Pattern-matching in data series
Posted on October 3, 2025 Big Data Machine Learning & AI Mathematical Modeling
Today we’ll look at a few considerations when using correlation- or convolution-based methods for pattern-matching in long data sets.
Depending on the field, and whether or not you are working with parts of the same data set, terminology might include autocorrelation, serial correlation, autocovariance, or just template matching.

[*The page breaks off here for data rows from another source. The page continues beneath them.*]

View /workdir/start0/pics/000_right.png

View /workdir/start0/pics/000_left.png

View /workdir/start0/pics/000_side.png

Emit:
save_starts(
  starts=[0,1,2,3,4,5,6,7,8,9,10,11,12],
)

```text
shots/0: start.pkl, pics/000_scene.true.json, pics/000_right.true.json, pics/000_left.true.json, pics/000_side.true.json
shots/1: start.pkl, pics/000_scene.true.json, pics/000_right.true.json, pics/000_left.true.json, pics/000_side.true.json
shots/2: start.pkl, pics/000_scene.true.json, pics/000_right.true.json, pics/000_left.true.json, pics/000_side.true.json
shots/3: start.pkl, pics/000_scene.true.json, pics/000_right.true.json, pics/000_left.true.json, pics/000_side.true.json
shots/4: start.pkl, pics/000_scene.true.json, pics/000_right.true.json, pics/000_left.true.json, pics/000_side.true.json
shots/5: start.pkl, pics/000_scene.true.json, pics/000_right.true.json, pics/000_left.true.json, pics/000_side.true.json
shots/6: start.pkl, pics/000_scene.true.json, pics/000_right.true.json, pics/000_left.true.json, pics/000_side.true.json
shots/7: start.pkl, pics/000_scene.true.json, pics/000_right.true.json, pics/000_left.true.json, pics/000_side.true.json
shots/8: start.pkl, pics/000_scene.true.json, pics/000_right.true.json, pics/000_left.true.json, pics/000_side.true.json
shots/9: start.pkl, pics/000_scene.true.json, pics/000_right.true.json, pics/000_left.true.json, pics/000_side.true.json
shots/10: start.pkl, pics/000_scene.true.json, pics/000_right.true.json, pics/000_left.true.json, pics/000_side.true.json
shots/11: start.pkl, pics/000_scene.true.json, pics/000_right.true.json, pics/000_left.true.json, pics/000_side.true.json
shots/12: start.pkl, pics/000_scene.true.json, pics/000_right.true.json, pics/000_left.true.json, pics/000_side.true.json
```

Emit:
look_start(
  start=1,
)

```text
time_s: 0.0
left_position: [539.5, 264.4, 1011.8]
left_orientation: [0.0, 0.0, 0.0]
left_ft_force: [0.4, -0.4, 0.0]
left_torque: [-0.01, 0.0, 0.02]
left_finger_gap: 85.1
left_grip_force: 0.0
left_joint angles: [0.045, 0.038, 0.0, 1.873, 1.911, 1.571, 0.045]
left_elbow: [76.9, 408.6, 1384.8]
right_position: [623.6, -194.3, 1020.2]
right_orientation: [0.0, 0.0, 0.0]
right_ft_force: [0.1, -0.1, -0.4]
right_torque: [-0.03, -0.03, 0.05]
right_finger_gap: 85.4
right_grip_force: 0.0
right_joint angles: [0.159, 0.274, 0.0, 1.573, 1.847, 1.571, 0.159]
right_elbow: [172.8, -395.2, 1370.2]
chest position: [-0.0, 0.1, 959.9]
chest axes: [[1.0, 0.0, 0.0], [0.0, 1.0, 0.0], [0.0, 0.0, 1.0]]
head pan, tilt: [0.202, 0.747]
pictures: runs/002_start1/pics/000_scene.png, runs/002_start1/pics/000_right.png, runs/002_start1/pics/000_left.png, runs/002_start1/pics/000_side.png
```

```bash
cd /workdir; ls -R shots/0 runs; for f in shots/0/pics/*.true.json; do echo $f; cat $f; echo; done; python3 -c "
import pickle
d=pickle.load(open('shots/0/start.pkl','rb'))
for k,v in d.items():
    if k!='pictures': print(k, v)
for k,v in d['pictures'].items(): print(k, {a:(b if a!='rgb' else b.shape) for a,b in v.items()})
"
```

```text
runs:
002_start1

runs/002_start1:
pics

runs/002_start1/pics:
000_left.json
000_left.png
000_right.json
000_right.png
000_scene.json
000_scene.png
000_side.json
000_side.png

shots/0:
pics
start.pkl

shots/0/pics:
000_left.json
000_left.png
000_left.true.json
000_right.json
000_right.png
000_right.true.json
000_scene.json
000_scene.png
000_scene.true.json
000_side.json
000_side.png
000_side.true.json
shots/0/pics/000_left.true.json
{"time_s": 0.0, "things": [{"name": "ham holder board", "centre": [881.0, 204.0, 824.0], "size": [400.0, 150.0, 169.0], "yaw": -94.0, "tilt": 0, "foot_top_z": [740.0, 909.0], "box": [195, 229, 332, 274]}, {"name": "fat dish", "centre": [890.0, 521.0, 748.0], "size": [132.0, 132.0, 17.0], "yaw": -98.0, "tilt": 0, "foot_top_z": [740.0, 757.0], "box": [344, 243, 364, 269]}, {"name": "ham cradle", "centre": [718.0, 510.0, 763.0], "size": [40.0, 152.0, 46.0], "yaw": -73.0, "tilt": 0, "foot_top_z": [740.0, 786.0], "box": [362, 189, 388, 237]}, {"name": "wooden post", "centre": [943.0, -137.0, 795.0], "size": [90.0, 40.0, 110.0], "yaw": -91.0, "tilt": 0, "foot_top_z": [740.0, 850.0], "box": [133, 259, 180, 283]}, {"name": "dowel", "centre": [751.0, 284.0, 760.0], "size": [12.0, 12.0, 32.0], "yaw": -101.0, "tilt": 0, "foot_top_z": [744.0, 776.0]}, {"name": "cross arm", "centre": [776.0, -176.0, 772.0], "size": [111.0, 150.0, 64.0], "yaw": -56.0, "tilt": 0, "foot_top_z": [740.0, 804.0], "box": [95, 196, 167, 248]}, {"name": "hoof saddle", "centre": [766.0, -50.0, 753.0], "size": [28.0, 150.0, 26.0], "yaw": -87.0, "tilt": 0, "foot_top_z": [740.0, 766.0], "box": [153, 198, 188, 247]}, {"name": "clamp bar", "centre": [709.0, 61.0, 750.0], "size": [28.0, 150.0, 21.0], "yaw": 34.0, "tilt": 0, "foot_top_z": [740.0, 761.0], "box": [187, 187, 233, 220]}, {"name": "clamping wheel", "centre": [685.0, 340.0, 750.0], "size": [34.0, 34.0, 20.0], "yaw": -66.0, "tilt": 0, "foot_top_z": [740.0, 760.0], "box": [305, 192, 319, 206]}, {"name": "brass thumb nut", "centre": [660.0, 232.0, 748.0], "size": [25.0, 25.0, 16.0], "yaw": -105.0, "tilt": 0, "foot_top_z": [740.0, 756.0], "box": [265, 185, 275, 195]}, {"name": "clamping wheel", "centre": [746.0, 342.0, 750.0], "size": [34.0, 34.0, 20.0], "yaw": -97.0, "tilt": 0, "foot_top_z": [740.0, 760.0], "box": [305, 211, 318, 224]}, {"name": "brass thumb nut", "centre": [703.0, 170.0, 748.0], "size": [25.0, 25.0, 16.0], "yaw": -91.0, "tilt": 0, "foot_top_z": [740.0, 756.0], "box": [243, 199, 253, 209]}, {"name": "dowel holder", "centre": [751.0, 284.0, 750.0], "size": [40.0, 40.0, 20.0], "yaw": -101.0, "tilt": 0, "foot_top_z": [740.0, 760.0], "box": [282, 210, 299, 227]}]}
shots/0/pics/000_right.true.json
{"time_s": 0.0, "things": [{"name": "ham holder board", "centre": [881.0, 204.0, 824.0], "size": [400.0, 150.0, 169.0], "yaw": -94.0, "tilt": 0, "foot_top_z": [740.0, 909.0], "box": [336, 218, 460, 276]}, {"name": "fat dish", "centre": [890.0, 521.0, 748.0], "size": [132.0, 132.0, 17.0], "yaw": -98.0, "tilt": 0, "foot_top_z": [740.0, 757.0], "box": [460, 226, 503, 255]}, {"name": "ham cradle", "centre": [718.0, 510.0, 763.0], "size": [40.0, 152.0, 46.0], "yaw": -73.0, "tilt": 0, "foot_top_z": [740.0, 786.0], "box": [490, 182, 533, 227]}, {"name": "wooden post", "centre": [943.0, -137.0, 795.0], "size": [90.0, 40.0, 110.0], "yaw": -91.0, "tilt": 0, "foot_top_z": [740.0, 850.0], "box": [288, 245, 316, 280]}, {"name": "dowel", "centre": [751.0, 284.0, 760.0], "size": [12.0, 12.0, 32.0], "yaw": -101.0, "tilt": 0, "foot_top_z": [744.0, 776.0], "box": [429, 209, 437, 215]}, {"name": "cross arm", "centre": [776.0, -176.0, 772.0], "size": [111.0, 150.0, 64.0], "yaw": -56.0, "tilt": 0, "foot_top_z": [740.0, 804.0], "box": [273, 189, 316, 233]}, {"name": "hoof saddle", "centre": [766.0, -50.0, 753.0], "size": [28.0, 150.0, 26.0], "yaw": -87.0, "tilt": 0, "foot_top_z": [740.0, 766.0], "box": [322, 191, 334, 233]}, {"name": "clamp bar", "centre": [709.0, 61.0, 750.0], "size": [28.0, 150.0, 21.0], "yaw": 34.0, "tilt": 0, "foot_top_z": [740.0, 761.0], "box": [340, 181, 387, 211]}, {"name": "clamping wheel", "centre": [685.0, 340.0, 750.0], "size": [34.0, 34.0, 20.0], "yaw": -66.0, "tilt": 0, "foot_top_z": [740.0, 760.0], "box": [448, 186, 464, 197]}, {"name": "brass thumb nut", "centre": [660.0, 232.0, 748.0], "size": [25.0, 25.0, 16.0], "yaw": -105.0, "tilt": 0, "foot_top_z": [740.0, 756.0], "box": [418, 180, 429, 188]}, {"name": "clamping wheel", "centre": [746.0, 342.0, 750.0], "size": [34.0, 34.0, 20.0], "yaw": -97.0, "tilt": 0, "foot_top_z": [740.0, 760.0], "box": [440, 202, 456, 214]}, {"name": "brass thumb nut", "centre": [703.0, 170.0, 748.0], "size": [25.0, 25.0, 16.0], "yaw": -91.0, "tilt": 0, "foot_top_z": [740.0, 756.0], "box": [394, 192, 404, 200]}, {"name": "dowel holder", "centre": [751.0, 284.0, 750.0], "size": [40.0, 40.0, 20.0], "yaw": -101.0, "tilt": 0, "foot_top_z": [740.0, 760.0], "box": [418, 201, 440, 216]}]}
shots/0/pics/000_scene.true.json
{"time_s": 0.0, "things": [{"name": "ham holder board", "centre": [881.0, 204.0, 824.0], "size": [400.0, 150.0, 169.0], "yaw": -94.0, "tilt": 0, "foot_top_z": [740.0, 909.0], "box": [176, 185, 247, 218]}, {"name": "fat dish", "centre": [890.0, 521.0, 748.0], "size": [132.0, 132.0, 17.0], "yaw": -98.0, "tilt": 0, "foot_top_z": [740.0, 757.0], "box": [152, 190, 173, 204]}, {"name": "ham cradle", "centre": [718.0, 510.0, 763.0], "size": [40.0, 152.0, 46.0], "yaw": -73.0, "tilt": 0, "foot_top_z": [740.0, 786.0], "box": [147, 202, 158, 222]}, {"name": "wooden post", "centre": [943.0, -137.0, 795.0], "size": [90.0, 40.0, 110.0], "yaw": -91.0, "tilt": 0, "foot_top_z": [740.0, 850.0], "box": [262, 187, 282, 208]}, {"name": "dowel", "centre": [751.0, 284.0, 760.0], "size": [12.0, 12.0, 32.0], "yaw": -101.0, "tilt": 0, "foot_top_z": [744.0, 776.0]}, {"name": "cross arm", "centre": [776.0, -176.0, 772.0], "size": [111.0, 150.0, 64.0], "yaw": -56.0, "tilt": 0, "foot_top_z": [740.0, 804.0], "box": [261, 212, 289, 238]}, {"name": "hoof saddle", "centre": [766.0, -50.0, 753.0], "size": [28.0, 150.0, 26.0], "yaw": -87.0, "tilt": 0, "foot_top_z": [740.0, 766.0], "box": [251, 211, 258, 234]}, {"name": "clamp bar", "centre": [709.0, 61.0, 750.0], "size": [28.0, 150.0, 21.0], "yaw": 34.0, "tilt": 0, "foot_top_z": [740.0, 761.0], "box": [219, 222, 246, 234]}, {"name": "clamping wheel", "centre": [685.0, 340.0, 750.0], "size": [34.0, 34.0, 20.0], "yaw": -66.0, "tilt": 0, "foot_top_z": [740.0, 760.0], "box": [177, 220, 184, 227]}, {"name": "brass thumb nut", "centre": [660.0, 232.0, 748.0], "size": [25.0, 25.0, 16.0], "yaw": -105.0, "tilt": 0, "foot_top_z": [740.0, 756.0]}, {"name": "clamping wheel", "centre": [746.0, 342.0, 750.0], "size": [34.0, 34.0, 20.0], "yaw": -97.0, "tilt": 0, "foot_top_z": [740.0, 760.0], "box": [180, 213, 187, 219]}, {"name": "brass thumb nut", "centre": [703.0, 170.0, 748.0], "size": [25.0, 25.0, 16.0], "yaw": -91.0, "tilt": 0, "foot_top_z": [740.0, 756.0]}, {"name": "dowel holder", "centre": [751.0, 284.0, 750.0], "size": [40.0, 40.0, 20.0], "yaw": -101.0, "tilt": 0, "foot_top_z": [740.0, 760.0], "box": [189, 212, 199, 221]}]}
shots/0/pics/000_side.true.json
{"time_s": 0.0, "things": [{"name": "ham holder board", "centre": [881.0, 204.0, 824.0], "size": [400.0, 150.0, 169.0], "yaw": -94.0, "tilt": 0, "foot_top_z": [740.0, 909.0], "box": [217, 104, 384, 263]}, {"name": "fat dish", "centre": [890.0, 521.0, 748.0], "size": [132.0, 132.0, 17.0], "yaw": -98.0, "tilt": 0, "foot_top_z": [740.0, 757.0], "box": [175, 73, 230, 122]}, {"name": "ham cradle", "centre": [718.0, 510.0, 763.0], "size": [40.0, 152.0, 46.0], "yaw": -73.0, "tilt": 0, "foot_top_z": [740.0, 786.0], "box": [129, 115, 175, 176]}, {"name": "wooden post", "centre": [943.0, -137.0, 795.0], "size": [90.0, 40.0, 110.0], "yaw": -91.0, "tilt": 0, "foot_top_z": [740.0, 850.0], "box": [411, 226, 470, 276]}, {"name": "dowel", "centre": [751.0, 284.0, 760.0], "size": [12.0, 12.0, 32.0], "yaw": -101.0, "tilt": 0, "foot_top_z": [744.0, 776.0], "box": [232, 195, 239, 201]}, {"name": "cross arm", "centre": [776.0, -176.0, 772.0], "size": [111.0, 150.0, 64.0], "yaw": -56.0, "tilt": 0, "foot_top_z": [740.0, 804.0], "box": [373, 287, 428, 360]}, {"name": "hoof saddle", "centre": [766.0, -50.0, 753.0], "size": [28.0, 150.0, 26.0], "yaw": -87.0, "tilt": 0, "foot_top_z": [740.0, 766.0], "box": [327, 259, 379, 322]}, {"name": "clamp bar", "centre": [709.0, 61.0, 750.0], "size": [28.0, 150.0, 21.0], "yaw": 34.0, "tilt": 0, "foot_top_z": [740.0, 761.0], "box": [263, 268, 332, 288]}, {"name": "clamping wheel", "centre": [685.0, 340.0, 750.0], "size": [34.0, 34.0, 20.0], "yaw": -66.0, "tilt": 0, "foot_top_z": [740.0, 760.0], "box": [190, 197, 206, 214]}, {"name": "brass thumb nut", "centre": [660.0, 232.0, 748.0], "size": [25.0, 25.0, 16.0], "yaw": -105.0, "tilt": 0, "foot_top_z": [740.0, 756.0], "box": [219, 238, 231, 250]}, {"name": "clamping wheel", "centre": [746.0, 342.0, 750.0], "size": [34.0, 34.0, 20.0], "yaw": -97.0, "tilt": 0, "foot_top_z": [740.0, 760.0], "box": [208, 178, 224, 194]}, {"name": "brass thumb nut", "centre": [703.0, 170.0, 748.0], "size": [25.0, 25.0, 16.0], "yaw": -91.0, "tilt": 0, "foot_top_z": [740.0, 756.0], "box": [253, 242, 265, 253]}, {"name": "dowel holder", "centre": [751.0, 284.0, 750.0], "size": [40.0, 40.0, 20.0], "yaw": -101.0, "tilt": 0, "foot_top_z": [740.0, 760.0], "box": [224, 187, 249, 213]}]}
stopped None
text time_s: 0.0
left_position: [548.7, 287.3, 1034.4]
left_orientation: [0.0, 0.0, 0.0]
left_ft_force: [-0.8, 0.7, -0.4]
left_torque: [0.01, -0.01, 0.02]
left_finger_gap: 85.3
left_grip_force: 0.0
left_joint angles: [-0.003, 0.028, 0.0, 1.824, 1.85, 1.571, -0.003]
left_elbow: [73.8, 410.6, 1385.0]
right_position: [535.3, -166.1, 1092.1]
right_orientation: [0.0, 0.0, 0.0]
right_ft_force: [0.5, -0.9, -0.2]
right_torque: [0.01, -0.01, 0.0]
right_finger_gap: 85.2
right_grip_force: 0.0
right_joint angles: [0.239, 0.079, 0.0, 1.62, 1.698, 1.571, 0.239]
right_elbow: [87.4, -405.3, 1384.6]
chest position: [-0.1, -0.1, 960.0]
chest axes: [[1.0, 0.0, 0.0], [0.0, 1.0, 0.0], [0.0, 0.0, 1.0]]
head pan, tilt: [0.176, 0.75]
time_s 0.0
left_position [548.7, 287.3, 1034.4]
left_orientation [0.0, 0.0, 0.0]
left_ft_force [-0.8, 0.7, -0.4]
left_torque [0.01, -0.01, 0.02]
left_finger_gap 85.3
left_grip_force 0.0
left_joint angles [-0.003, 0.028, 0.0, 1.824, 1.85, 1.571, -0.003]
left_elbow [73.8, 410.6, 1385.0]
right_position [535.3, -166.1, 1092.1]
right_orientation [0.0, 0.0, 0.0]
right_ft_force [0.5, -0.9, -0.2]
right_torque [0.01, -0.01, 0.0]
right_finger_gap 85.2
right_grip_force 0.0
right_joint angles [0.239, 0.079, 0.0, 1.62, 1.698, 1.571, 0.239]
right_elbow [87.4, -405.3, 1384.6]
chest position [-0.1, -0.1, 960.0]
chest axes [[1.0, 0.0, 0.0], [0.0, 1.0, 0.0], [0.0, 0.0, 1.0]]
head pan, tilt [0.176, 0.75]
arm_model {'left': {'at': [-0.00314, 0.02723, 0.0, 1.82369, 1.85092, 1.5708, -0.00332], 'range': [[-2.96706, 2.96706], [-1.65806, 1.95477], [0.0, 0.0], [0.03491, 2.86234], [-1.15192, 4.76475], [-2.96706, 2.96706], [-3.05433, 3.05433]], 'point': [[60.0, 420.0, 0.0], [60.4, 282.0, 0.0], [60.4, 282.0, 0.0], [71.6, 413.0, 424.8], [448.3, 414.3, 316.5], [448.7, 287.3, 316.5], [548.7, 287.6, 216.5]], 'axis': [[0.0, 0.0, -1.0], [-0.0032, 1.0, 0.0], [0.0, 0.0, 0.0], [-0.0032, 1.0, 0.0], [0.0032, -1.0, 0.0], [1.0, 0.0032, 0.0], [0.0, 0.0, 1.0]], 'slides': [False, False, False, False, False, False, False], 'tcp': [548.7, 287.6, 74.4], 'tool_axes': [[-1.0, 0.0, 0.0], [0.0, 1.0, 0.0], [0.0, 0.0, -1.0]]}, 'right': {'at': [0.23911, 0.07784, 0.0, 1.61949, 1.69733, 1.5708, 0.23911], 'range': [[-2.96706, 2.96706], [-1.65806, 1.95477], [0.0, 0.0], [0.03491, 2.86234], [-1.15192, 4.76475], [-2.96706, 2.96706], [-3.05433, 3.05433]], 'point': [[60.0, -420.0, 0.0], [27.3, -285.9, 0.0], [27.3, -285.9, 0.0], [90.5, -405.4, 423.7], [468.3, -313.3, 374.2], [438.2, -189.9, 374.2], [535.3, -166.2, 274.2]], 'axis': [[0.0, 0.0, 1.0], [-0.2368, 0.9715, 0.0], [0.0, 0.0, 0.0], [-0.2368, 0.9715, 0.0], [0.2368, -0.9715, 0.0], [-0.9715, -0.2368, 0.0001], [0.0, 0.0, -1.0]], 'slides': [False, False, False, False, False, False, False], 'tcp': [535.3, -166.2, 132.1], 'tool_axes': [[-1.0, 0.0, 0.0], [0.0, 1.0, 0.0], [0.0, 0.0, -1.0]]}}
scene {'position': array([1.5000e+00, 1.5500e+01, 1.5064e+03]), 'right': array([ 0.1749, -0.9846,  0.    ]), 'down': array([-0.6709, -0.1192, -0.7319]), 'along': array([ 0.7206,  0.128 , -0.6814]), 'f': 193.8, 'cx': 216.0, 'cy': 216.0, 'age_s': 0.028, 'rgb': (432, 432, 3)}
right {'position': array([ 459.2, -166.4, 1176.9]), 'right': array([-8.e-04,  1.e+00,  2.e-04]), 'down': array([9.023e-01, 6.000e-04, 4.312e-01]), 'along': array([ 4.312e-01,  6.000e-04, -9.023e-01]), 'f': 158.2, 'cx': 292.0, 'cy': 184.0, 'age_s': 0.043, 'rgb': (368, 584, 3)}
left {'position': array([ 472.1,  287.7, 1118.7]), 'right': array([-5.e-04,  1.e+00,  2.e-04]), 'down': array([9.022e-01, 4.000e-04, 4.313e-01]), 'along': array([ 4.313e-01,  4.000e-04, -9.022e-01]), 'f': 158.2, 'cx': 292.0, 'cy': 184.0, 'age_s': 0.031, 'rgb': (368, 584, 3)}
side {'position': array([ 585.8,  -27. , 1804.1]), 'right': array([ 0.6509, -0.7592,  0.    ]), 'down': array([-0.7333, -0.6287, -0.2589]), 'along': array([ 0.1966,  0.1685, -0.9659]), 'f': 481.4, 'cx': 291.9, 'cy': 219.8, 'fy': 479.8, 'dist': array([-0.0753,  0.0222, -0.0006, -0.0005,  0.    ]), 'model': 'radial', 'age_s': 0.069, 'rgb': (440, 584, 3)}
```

In these examples we’re looking at a long 1D time-series data set of intensity values, trying to find the location of instances that match a known pattern. We’ll start from an observation/conjecture that if you take the convolution (integral of the product of two functions, after one is flipped and shifted, for all possible shifts) of a kernel on a long data set, instances of the (flipped) kernel (i.e., the search pattern or template) in the long data set result in local maxima in the output convolution signal.
In the above example, we see that the shift that “lines up” the search template with the occurrence of the pattern in the search data results in the largest integral of the product of the signals. This makes sense because it pairs the biggest values with the biggest values (maximizing the square) and the negative values with negative values (again, maximizing the square). We found the location of the best match, even with some noise in the dataset!
Unfortunately, this doesn’t always work. Let’s see what happens if we add a positive offset to both functions, even in the absence of any noise:
Woah – we got an unexpected maximum that’s not where the functions line up! And it’s bigger than the maxima associated with the “real” lineup. Why? “You’re doing it wrong” is one answer – but there can be some intuition too. In this case the template we’re “searching” with forms an interrogation window, since any parts of the longer signal we’re not looking at are not included in the integral. So we end up with a global maximum at the spot where the search signal is still “similar” to the template, but that excludes the low values in the search data set. So, clearly, we need to adjust our procedure. This can be done by normalisation… but how exactly should we normalise the signals?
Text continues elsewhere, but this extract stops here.